We wrocławskim zespole zabrakło między innymi Piotra Ćwielonga, Roka Elsnera, Amira Spahicia, a Waldemar Sobota nie usiadł nawet na ławce rezerwowych. Skrzydłowy Śląska nabawił się urazu w pojedynku z Lokomotivem i sztab trenerski postanowił go oszczędzić na rewanż w Bułgarii.

WYBIERZ PIŁKARZA MECZU

- Na obozie przygotowawczym też miał uraz stopy i rwał się do gry. Wystawiłem go i po dziesiąciu minutach musiałem zdjąć. Chciałem dzisiaj tego uniknąć - opowiadał trener Lenczyk. Dalej dodał: - Liczę na Waldka na sto procent w meczu z Lokomotivem.

Przemeblowany Śląsk w pierwszej połowie na tle Górnika prezentował się słabo, a niektórzy zawodnicy wręcz bardzo słabo. Zupełnie nie radzili sobie dwaj skrzydłowi Tadeusz Socha oraz Marek Gancarczyk, ale również słabo w środku pola radził sobie Mila. Stąd też Śląsk miał duże problemy z rozegraniem akcji i przedostaniem się pod pole karne rywali, gdzie doskonale ustawiona defensywa rywali bez problemu rozbijała ich ataki.

Górnik może nie prezentował się zdecydowanie lepiej, ale po przejęciu piłki łatwiej skrzydłami przedostawał się pod wrocławską bramkę. I w końcu nadeszła 32 minuta. Najpierw goście wywalczyli rzut rożny, a chwilę później w ogromnym zamieszaniu najlepiej odnalazł się Adam Banaś, który z bliska wepchnął piłkę do siatki. Kilka chwil później mogło być już 0:2, ale Dariusz Pietrasiak zdołał zablokować groźny strzał.

- Dobrze wiem, że w przerwie pięciu, sześciu zawodników nadawało się do zmiany - przyznał trener Lenczyk. - Ponieważ trenera powinna cechować cierpliwość, doszło tylko do jednej zmiany.

Za Sochę na boisku pojawił się Johan Voskamp i Śląsk teoretycznie grał dwoma napastnikami.

Holender lub Cristian Diaz zbiegali jednak do drugiej linii i pomagali w rozgrywaniu akcji. Po kwadransie za bezproduktywnego Gancarczyka wszedł Mateusz Cetnarski i od tej pory wrocławianie grali bez ani jednego nominalnego skrzydłowego, ale za to z aż trzema ofensywnymi środkowymi pomocnikami - Milą, Cetnarskim i Sebastianem Dudkiem.
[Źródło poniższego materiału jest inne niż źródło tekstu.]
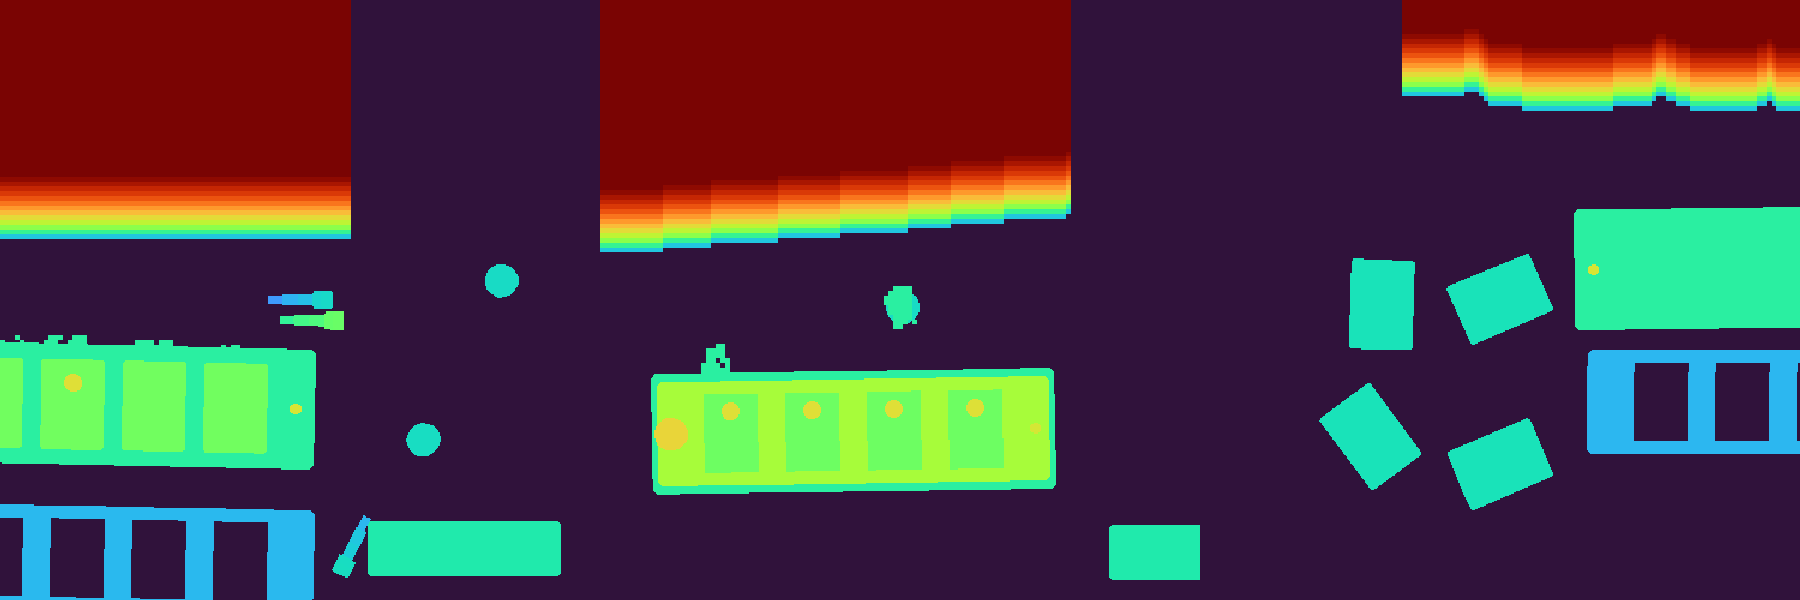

Manewr trenera Lenczyka okazał się bardzo skuteczny, bowiem od momentu pojawienia się na boisku Cetnarskiego Śląsk uzyskał zdecydowaną przewagę i gra toczyła się głównie na połowie rywali.

Sprawiedliwie trzeba jednak dodać, że chwilę przed tym, jak na boisku pojawił się Cetnarski, goście mieli wyśmienitą okazję na zdobycie drugiego gola, ale Marian Kelemen zdołał nogą zatrzymać strzał dynamicznego Pawła Olkowskiego. To mogła być kluczowa akcja meczu.

- Być może zabrzmi to bardzo arogancko, ale przyjechaliśmy do Wrocławia po trzy punkty - stwierdził po spotkaniu trener Adam Nawałka. Dalej dodał: - Ale żeby wygrać z drużyną z takim potencjałem, trzeba zagrać dwie równe połowy i trzeba strzelić drugą bramkę. Nie udało się. Zdobyliśmy jeden punkt, ale też jesteśmy zadowoleni.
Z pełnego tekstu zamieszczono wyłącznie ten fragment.